Algérie : réactions mitigées au décès de l’ancien président Bouteflika
Radio-Canada
L'ancien président Abdelaziz Bouteflika, chassé du pouvoir en 2019 après 20 ans à la tête de l'Algérie, s'est éteint à l'âge de 84 ans, un décès qui a suscité samedi des réactions embarrassées des autorités et mitigées de la rue.
Omniprésent durant deux décennies, mais quasi invisible depuis un accident vasculaire cérébral en 2013, Abdelaziz Bouteflika, qui détient un record de longévité au pouvoir (1999-2019), est décédé vendredi dans sa résidence à Alger.

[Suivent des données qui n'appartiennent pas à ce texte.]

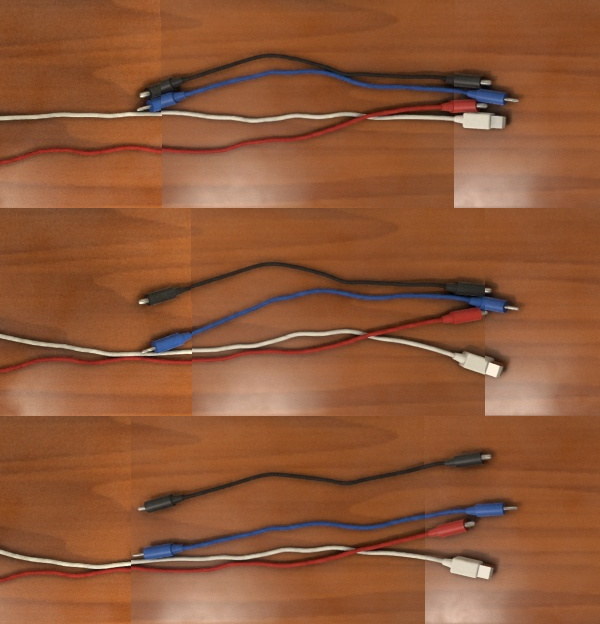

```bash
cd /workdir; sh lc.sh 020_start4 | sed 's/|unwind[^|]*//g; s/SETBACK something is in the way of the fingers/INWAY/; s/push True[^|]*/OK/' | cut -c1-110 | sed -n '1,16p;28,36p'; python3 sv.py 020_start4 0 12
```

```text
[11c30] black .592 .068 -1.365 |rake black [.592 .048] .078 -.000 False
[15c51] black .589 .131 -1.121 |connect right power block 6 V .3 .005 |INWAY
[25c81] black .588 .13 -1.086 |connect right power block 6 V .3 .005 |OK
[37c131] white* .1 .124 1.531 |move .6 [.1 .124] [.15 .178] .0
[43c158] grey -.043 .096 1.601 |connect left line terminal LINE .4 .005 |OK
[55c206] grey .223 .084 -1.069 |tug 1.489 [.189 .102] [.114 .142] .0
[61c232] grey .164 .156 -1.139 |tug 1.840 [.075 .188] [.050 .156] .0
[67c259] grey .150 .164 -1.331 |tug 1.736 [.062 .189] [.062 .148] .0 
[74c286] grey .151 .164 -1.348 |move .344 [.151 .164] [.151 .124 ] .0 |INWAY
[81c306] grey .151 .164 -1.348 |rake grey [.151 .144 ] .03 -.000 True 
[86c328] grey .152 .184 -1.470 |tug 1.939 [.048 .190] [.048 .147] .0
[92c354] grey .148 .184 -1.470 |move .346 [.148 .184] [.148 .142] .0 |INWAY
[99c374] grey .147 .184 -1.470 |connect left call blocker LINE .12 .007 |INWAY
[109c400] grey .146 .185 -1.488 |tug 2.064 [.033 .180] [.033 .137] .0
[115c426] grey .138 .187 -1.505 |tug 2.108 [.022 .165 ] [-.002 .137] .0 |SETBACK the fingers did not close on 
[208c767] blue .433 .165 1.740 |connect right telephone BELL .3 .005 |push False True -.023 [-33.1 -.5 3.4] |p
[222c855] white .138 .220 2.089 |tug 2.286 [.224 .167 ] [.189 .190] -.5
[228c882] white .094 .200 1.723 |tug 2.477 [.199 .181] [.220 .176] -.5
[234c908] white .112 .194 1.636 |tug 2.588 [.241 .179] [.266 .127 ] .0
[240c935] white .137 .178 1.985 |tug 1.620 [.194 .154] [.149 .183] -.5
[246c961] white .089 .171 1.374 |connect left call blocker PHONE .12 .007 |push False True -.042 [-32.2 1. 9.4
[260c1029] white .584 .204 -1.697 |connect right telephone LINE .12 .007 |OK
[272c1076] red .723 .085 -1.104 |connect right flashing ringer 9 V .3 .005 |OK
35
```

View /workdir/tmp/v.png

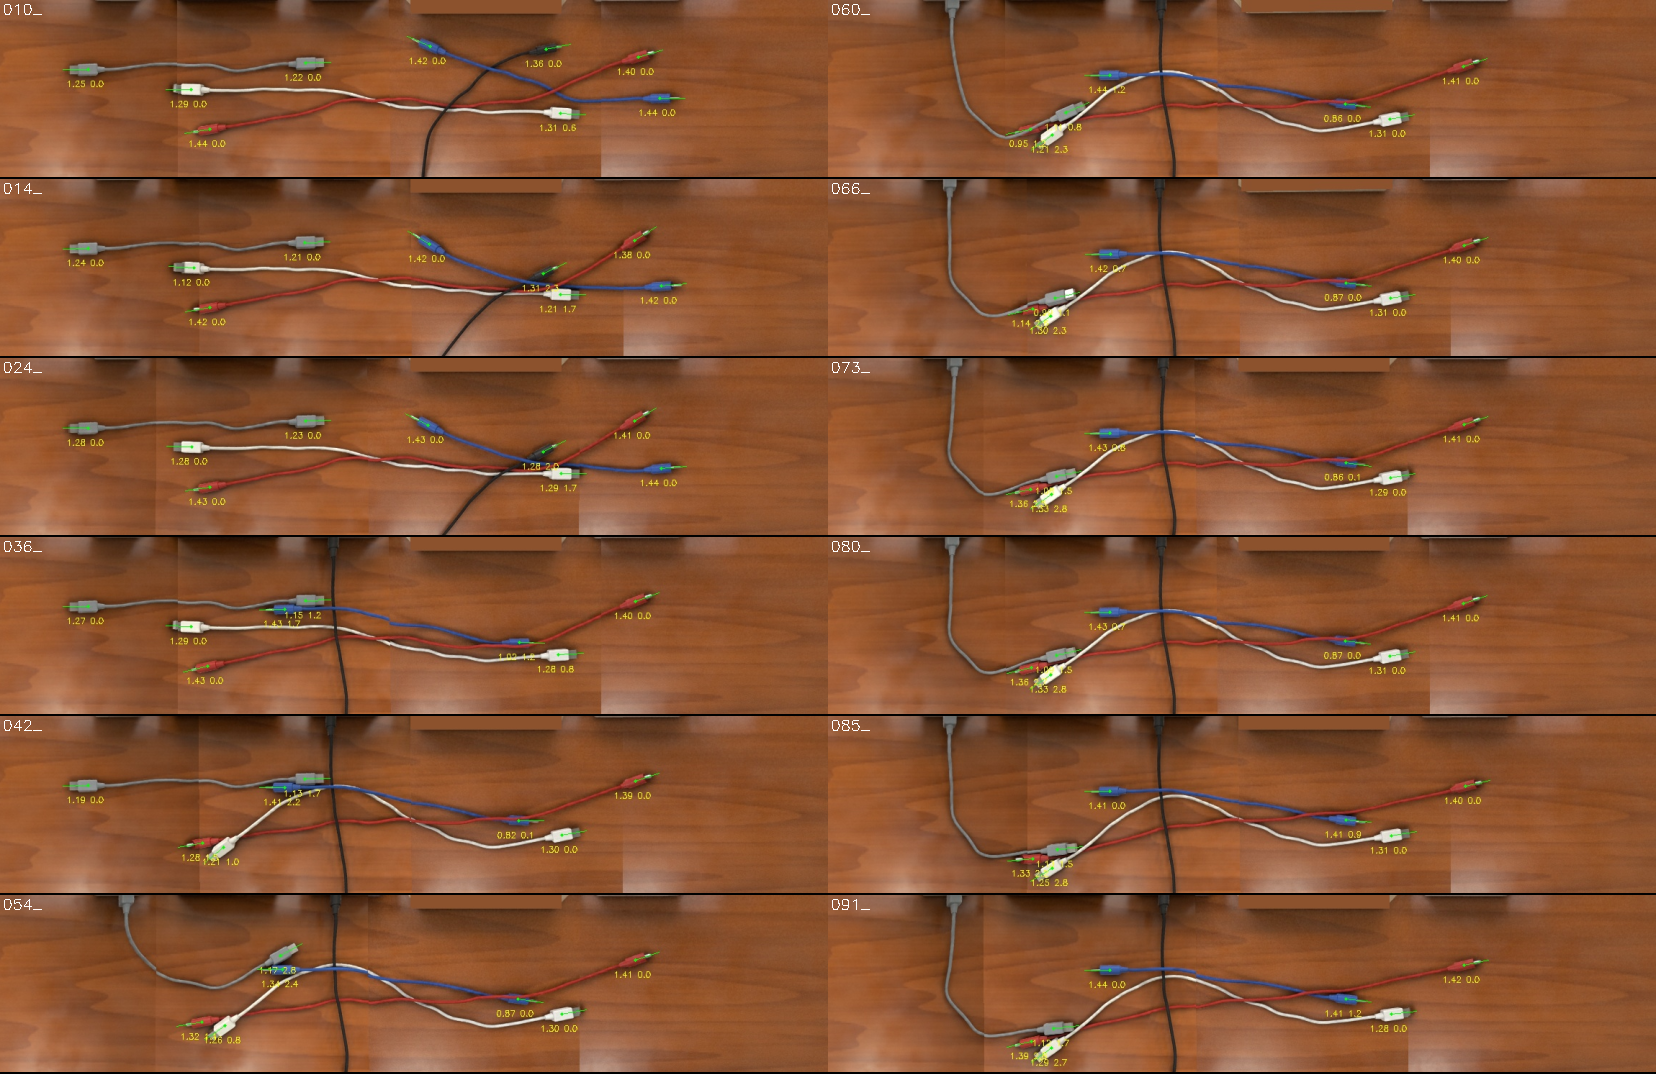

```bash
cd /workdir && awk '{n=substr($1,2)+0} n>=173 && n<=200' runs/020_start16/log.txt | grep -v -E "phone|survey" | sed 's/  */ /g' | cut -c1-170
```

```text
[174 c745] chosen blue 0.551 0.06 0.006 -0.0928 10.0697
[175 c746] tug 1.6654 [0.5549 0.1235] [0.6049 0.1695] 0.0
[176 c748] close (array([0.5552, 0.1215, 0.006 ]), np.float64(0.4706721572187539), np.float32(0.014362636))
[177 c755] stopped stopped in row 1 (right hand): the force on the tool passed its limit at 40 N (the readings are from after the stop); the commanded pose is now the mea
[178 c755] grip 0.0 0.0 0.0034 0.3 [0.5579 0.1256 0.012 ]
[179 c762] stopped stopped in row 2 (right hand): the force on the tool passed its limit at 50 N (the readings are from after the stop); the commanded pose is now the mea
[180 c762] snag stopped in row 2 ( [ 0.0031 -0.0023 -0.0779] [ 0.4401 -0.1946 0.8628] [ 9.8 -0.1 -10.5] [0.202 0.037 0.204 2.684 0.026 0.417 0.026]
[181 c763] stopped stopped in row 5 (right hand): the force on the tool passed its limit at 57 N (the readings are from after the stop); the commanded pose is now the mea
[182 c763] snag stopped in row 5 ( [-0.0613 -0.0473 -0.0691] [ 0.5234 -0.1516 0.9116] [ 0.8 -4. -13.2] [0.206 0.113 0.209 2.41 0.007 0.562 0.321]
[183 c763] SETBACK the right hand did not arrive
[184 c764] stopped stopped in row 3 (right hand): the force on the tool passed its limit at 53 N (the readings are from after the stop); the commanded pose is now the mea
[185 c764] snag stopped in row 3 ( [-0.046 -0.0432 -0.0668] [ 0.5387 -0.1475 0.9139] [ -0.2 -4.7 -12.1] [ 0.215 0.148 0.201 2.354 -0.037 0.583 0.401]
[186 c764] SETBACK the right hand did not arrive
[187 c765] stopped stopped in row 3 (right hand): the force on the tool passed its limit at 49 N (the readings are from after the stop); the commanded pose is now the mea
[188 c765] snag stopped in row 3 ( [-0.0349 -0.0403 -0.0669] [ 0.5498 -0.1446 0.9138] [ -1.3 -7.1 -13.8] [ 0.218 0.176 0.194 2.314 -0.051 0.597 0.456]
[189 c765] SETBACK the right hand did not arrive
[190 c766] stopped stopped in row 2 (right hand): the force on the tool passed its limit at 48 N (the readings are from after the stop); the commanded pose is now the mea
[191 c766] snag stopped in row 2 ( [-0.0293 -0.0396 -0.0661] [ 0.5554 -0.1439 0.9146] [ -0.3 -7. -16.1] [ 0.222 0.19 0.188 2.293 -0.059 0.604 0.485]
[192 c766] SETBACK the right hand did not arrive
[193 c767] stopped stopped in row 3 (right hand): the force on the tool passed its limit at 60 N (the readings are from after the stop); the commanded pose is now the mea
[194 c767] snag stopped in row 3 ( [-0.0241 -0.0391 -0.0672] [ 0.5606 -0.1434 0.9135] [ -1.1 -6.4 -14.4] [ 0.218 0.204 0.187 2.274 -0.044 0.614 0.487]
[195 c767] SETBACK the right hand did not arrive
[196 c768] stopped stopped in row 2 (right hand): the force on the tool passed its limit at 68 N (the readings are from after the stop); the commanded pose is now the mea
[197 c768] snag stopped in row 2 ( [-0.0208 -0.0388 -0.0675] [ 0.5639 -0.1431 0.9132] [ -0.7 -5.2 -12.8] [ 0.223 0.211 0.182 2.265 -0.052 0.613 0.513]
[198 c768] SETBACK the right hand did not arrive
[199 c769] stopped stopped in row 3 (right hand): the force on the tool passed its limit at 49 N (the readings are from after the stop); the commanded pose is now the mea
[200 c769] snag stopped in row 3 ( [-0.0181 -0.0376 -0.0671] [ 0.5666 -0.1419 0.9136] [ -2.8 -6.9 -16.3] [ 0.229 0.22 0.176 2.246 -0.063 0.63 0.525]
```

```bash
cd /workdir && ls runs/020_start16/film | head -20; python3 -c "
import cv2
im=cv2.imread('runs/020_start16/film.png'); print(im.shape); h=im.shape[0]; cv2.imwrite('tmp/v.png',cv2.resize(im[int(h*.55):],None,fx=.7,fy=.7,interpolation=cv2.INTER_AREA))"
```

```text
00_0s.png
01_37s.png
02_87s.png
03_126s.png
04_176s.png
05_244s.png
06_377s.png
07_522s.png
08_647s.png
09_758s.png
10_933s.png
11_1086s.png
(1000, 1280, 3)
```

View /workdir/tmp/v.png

Il n'avait donné aucun signe de vie depuis que les manifestations du mouvement prodémocratie Hirak et l'armée l'avaient contraint à la démission le 2 avril 2019.
Dans la nuit, la présidence s'est contentée d'un communiqué laconique annonçant le décès de l'ex-président Bouteflika, à son lieu de résidence à 22 h [heure locale].
Et il a fallu plusieurs heures aux autorités pour réagir en décrétant que les drapeaux seraient mis en berne pendant trois jours à compter de samedi. Une décision prise par le président Abdelmadjid Tebboune, après le décès de l'ancien président, le moudjahid [combattant de l'indépendance, NDLR] Abdelaziz Bouteflika, selon un communiqué présidentiel.
Les radios et télévisions locales ont brièvement fait état du décès, sans y consacrer d'émissions spéciales. Les radios ont continué de diffuser de la musique et du divertissement, alors que l'information a figuré en entrefilet sur le site du journal gouvernemental El Moudjahid.
Aucune annonce officielle n'a été faite sur la date et le lieu des funérailles.